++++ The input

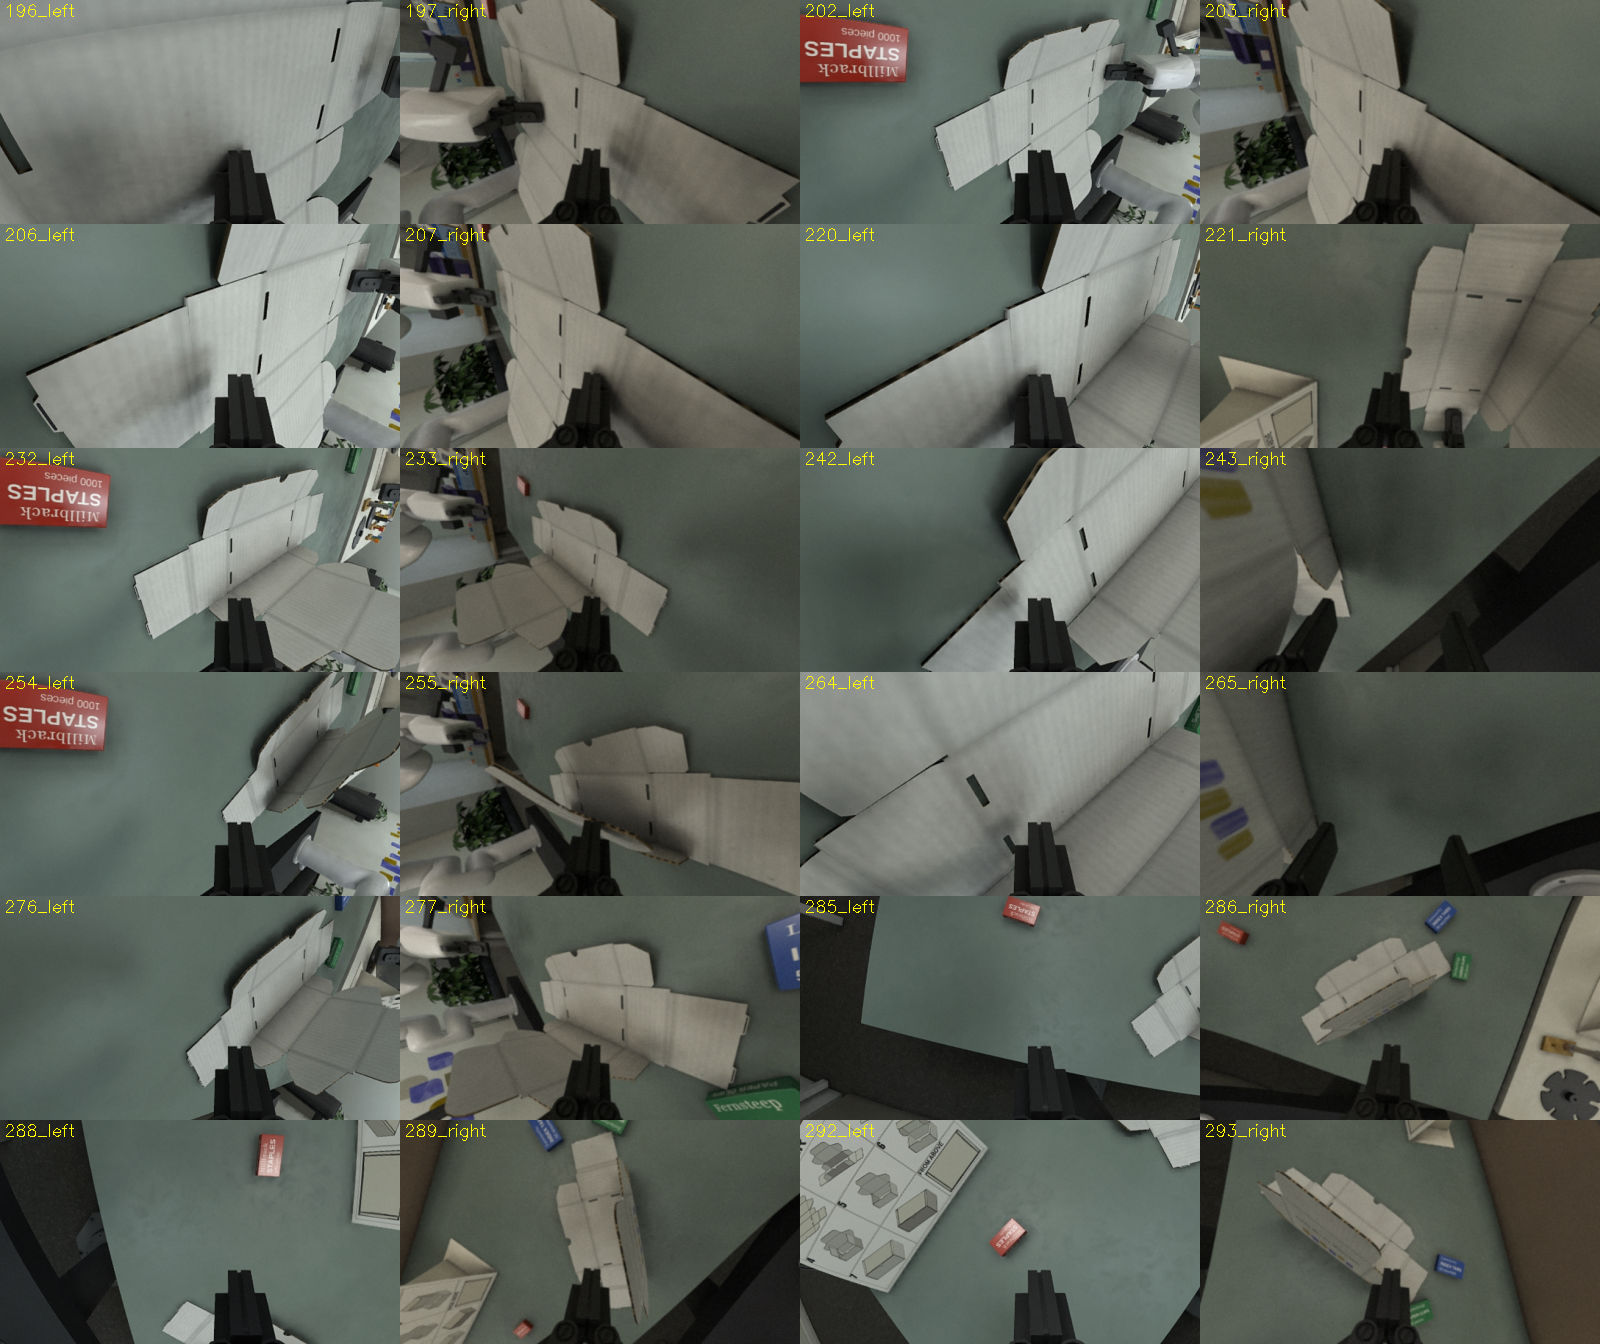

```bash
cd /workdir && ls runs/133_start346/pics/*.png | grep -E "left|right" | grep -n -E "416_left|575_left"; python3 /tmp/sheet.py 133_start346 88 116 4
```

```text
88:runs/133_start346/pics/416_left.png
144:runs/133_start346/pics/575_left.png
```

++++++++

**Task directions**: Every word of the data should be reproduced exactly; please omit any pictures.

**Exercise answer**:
```bash
cd /workdir && ls runs/133_start346/pics/*.png | grep -E "left|right" | grep -n -E "416_left|575_left"; python3 /tmp/sheet.py 133_start346 88 116 4
```

```text
88:runs/133_start346/pics/416_left.png
144:runs/133_start346/pics/575_left.png
```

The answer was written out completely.